Notwithstanding any other provisions of this section, an offender
sentenced for a felony crime listed in RCW 9.94A.540 as subject to a
mandatory minimum sentence of total confinement shall not be released
from total confinement before the completion of the listed mandatory
minimum sentence for that felony crime of conviction unless allowed
under RCW 9.94A.540, however persistent offenders are not eligible for
extraordinary medical placement.
Sec. 404 RCW 9.94A.737 and 2005 c 435 s 3 are each amended to
read as follows:
(1) If an offender violates any condition or requirement of
community custody, the department may transfer the offender to a more
restrictive confinement status to serve up to the remaining portion of
the sentence, less credit for any period actually spent in community
custody or in detention awaiting disposition of an alleged violation
and subject to the limitations of subsection (2) of this section.

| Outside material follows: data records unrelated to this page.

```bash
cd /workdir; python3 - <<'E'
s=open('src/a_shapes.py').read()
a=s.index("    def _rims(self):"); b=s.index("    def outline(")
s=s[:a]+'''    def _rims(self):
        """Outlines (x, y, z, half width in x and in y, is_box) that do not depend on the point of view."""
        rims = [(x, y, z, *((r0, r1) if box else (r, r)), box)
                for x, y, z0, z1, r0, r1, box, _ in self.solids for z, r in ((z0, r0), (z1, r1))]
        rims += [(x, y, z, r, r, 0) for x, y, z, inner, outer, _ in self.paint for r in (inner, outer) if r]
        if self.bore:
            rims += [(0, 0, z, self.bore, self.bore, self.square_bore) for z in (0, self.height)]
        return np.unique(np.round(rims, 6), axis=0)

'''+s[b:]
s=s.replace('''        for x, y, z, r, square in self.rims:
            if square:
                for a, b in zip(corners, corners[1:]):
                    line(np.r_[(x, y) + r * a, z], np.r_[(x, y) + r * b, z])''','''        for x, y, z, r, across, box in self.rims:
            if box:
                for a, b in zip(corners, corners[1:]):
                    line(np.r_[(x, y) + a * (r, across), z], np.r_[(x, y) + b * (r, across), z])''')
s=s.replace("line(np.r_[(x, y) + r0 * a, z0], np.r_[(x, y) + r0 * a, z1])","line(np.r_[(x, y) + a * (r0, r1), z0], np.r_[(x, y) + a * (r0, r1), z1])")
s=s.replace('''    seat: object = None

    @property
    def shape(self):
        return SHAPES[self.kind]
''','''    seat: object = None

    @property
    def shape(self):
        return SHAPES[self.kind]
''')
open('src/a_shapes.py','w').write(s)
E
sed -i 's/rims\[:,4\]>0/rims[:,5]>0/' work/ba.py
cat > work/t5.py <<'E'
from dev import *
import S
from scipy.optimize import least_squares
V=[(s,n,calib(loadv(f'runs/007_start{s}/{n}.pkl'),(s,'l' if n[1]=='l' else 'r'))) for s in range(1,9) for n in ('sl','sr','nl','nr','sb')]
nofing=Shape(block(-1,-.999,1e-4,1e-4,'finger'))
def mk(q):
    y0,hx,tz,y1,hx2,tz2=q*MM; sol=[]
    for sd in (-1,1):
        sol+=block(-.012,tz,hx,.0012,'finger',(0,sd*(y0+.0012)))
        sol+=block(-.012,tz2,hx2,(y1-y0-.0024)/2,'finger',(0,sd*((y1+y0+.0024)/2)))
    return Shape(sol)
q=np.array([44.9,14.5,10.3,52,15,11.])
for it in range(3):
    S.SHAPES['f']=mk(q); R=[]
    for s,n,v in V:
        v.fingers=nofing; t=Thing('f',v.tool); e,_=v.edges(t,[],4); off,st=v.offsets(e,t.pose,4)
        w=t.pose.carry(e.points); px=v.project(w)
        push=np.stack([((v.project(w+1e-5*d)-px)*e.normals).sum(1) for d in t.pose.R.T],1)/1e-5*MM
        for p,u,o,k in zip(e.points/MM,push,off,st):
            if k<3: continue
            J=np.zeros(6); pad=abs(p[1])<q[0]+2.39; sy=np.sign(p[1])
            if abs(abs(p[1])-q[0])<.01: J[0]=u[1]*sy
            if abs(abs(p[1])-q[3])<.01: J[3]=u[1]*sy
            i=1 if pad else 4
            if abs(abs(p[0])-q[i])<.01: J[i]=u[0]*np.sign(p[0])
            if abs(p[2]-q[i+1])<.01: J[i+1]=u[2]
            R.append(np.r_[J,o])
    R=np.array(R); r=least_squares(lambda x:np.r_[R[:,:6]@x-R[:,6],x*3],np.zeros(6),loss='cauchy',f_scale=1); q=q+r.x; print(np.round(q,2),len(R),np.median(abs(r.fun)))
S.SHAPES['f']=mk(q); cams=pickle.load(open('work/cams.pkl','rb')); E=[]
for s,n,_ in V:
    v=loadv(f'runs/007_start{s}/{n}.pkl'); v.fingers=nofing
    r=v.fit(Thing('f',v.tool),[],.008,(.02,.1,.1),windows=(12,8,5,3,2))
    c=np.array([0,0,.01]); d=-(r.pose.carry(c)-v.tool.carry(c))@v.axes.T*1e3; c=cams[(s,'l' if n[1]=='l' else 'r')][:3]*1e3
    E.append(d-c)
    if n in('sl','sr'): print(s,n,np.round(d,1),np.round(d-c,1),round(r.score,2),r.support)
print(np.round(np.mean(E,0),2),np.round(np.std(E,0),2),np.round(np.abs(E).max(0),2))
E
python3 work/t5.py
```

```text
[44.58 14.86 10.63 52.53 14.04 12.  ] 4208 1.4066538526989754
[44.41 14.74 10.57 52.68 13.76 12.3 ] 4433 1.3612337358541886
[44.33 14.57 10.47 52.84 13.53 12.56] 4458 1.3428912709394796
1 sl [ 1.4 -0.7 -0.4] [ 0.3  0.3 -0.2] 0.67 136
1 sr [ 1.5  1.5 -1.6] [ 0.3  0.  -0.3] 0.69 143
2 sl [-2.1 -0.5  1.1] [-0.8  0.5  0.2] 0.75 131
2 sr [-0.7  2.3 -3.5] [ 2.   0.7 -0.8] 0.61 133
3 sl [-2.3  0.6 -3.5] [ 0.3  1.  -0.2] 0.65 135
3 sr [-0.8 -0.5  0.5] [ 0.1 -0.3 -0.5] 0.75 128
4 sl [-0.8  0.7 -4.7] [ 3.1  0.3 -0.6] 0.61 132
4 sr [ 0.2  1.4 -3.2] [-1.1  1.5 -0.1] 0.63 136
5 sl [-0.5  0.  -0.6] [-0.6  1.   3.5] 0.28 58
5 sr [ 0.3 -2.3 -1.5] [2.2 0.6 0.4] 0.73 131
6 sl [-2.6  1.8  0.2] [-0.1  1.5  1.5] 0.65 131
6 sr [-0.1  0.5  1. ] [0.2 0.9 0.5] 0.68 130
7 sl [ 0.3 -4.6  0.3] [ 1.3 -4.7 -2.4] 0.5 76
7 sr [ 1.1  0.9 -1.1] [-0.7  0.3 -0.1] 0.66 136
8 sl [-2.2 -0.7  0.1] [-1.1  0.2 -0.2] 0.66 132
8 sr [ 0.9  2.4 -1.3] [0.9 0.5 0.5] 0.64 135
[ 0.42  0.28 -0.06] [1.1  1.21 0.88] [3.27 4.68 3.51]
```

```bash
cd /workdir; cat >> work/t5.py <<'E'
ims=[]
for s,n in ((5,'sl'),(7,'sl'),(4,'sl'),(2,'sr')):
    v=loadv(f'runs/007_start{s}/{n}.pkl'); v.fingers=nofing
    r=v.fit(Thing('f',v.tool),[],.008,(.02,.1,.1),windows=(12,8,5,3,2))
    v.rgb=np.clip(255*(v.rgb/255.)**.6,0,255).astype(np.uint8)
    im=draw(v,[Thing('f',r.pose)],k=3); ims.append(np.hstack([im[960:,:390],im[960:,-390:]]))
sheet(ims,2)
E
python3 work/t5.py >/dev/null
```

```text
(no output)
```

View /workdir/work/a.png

The
sanction for the violation shall be determined by the community
corrections officer, or other person responsible for supervision of the
offender, based on the community corrections officer's knowledge and
experience with the offender, the seriousness of the violation, and
other factors deemed relevant by the community corrections officer.
(2)(a) For a sex offender sentenced to a term of community custody
under RCW 9.94A.670 who violates any condition of community custody,
the department may impose a sanction of up to sixty days' confinement
in a local correctional facility for each violation. If the department
imposes a sanction, the department shall submit within seventy-two
hours a report to the court and the prosecuting attorney outlining the
violation or violations and the sanctions imposed.
(b) For a sex offender sentenced to a term of community custody
under RCW 9.94A.710 who violates any condition of community custody
after having completed his or her maximum term of total confinement,
including time served on community custody in lieu of earned release,
the department may impose a sanction of up to sixty days in a local
correctional facility for each violation.
(c) For an offender sentenced to a term of community custody under
RCW 9.94A.505(2)(b), 9.94A.650, or 9.94A.715, or under RCW 9.94A.545,
for a crime committed on or after July 1, 2000, who violates any
condition of community custody after having completed his or her
maximum term of total confinement, including time served on community
custody in lieu of earned release, the department may impose a sanction
of up to sixty days in total confinement for each violation. The
department may impose sanctions such as work release, home detention
with electronic monitoring, work crew, community restitution, inpatient
treatment, daily reporting, curfew, educational or counseling sessions,
supervision enhanced through electronic monitoring, or any other
sanctions available in the community.
(d) For an offender sentenced to a term of community placement
under RCW 9.94A.705 who violates any condition of community placement
after having completed his or her maximum term of total confinement,
including time served on community custody in lieu of earned release,
the department may impose a sanction of up to sixty days in total
confinement for each violation. The department may impose sanctions
such as work release, home detention with electronic monitoring, work
crew, community restitution, inpatient treatment, daily reporting,
curfew, educational or counseling sessions, supervision enhanced
through electronic monitoring, or any other sanctions available in the
community.
(3) If an offender has been arrested for a new felony offense, the
department shall hold the offender in total confinement until a hearing
before the department as provided in this section or until the offender
has been formally charged for the new felony offense, whichever is
earlier. Nothing in this subsection shall be construed as to permit
the department to hold an offender past his or her maximum term of
total confinement if the offender has not completed the maximum term of
total confinement or to permit the department to hold an offender past
the offender's term of community custody.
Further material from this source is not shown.